The meeting opened on Wednesday afternoon with the five elected Arizona Corporation Commissioners excoriating APS over a rate comparison tool that gave incorrect advice to customers.

In their respective opening statements, Chairman Bob Burns suggested that the monopolistic model of utility generation was outdated, Commissioner Lea Marquez Peterson chided the company for not being neighborly, and Commissioner Boyd Dunn raised the possibility of sanctioning the company.

It was hardly the first time regulators expressed frustration with a utility with repeated stumbles in recent years and months, from secretive political spending to customer deaths. But on Wednesday, APS executives appeared contrite.

Guldner offered what appeared to be a heartfelt apology — in sharp contrast with the bravado of his predecessor, Don Brandt, in his own appearance before the same commissioners in September.

“I firmly believe in my company’s responsibility to own its actions and outcomes,” Guldner said. “We have not met your, nor our own, expectations in helping customers understand their rate options.”
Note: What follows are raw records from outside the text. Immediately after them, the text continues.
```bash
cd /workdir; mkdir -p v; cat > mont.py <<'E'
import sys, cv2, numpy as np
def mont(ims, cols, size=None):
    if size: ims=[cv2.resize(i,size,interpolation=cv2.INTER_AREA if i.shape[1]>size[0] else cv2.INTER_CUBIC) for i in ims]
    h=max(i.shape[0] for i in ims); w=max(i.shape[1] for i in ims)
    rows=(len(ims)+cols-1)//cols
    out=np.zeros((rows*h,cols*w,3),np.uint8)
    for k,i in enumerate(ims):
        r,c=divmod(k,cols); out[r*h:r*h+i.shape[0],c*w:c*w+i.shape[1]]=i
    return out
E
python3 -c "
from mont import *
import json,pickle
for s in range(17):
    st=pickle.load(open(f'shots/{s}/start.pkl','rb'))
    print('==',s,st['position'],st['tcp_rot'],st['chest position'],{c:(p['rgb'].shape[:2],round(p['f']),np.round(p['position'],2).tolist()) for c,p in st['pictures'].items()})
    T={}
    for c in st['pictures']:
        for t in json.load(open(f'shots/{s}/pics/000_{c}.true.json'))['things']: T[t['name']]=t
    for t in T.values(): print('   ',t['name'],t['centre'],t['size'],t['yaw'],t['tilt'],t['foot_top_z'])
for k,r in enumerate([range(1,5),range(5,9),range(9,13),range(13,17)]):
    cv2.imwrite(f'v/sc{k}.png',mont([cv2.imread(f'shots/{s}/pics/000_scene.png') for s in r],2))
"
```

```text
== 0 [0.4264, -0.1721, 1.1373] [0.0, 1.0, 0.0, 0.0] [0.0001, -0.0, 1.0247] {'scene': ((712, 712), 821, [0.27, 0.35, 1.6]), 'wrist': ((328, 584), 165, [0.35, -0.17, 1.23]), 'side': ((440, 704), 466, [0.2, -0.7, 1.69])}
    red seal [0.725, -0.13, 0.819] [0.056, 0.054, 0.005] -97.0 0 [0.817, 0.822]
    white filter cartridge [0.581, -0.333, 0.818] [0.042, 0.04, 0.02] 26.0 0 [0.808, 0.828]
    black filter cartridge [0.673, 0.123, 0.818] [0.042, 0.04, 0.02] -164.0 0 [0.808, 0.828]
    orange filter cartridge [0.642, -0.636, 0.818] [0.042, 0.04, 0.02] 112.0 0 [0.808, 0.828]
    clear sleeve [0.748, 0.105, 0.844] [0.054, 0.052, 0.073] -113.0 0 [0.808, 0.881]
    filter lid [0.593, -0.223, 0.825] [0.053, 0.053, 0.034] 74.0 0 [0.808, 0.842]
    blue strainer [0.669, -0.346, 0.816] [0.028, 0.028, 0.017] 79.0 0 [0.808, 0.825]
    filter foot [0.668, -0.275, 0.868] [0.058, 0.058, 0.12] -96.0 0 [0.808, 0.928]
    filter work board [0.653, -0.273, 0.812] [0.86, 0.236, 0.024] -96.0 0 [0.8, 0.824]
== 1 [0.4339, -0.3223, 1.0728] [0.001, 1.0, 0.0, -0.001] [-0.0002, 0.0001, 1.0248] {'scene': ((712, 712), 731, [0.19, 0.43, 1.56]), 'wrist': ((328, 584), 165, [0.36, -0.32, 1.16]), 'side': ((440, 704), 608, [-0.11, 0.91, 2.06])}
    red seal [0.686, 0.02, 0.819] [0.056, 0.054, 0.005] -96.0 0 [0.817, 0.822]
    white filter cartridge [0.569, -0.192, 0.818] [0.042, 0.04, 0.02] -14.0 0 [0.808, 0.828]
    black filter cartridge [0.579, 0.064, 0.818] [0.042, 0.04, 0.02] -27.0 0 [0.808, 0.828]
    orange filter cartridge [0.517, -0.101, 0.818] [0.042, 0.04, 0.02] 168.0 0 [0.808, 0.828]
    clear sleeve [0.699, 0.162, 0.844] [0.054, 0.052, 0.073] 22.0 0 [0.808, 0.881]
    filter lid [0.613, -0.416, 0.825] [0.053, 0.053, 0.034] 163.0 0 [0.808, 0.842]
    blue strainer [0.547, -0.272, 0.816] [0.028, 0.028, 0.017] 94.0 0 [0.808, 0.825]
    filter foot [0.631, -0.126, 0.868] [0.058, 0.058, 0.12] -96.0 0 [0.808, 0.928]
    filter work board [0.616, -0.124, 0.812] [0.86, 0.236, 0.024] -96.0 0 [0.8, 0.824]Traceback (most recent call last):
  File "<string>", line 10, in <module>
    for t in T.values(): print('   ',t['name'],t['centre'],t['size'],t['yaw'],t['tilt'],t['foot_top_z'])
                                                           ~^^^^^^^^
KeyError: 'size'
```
“For this, I want to personally apologize,” he added. “It is our responsibility to do better, and you have my commitment that we will do better.”

Some at the meeting expressed skepticism that such change would, or could, happen, in the current regulatory environment and after years of regulators struggling to rein in APS. Commissioners also pointed to numerous confusions in APS's rate comparison tool, currently suspended, such as the fact that several plan names begin with the term "Saver."

“Every week it’s something new,” Stacey Champion, a local activist and intervenor in the case, told commissioners. “I don’t think that that’s normal,” she added. Citing complaint records, she suggested that commissioners had no idea of the scope of the problems that APS customers faced.

Still, throughout the meeting, as they explained what had gone wrong with rate comparison tool, Guldner and other executives admitted they could have done better.

“The issue could and should have surfaced earlier,” Daniel Froetscher, APS’s executive vice president of operations, said of flaws in the tool.

The tool, which was supposed to show customers which APS plan would be most economical for them, turned out to have been wrong, because its calculations for off- and on-peak energy use accidentally shifted peak time an hour earlier in the day.

The problem began in February, but did not become public until the Arizona Republic reported on the problem in November. Executives said they were not aware of the problem until then.

APS said that the mistake affected 10,000 customers, who then changed to what was not ultimately the most economical plan. Guldner said the company would give a credit to those customers, along with $25 for the inconvenience.

Chief Information Officer Ted Geisler said he took complete responsibility for the tool’s failure to provide accurate information to people.

“We failed to adequately build and test the tool,” he told commissioners.

Guldner also announced plans to establish a consumer advisory panel and a mobile team. The company, he said, was putting in place procedures to help customers in real time, and APS has independently validated its rate comparison tool, with an accuracy rate of 99.9 percent. It paid the Brattle Group, a consulting firm, to do the analysis, using data that APS provided.

Guldner asked to return before the commission in March to provide an update. “It’s my hope that by being here today we’re taking a step in regaining customer trust and commission confidence,” he said.

Meanwhile, regulators and executives continue to deliberate changes to APS customer bills, so that, someday, they might better show customers a comparison of what they would pay under different plans.